Neanche una settimana dopo, il Museo londinese di Storia Naturale,
a cui erano stati inviati i calchi delle impronte, comunica
che le suddette non hanno nulla a che vedere con mostri, ma sono
state lasciate da zoccoli essiccati di ippopotamo (che ai quei
tempi erano usati come sostegno per gli ombrelloni da spiaggia).
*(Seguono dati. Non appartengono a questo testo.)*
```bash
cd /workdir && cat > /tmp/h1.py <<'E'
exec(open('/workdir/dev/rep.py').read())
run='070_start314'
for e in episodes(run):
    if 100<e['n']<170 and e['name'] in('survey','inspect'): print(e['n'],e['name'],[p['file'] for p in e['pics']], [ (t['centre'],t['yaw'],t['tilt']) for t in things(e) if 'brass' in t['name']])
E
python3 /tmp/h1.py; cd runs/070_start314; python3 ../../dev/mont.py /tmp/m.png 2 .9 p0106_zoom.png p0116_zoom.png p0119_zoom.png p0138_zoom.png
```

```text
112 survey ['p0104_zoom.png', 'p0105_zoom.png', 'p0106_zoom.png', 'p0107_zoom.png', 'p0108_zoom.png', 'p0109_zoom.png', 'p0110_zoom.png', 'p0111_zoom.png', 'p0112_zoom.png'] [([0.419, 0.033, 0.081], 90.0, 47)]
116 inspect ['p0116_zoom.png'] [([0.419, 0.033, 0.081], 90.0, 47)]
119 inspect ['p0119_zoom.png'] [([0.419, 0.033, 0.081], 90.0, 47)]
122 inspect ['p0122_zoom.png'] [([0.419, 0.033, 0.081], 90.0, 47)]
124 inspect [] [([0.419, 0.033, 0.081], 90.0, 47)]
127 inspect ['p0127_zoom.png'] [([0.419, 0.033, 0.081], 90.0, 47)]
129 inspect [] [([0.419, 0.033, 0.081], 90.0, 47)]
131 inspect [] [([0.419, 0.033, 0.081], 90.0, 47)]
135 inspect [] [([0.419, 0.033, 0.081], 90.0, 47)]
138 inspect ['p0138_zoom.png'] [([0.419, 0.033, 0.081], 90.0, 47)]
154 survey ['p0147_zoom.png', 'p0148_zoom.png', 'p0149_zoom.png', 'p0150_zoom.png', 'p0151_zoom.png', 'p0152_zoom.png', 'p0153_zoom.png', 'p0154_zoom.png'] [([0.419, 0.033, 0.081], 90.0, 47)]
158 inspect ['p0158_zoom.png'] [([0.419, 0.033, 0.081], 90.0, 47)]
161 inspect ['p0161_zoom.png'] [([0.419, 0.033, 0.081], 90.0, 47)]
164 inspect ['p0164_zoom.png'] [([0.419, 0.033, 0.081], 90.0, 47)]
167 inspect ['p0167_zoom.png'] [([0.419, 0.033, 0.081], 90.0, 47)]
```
Per Marmaduke è uno smacco terribile. Ma la riabilitazione è
vicina: tre mesi dopo un medico londinese, Robert Wilson, consegna
al Daily Mail una prova inconfutabile: la storica foto in cui
dalla superficie del lago emerge il collo lunghissimo di una
specie di sauro preistorico.

L'ha
scattata, dice, per caso. Per questo l'immagine non è molto
chiara. Ma tanto basta per far nascere ufficialmente "Nessie". Da
quel giorno il lago non ha più avuto pace: curiosi e scienziati si
sono avvicendati sulle sue rive per trovare altre prove dell'
esistenza del mostro. Sonar e palombari, sommergibili e scandagli
hanno percorso in lungo e in largo le acque misteriose, ma ogni
volta Nessie si è fatto beffe dei suoi cacciatori e delle loro
apparecchiature. Sì, qualche volta è ancora apparso in qualche
immagine poco nitida o è spuntato in mezzo al lago in una sera
nebbiosa, ma nessuno è mai riuscito a mettergli il laccio al
collo.

Né,
probabilmente, mai ci riuscirà. Sì, perché l'ultimo discendente di
Marmaduke, il figliastro Christian Spurling, scomparso novantenne
nel novembre del 1993, prima di morire ha confessato che la famosa
foto di Nessie era un trucco: il mostro altro non era che un
sottomarino giocattolo a cui era stato incollato un collo
serpentino fatto di pasta di legno! Lo scherzo era stato ideato da
Marmaduke stesso per vendicarsi di coloro che avevano riso delle
sue impronte.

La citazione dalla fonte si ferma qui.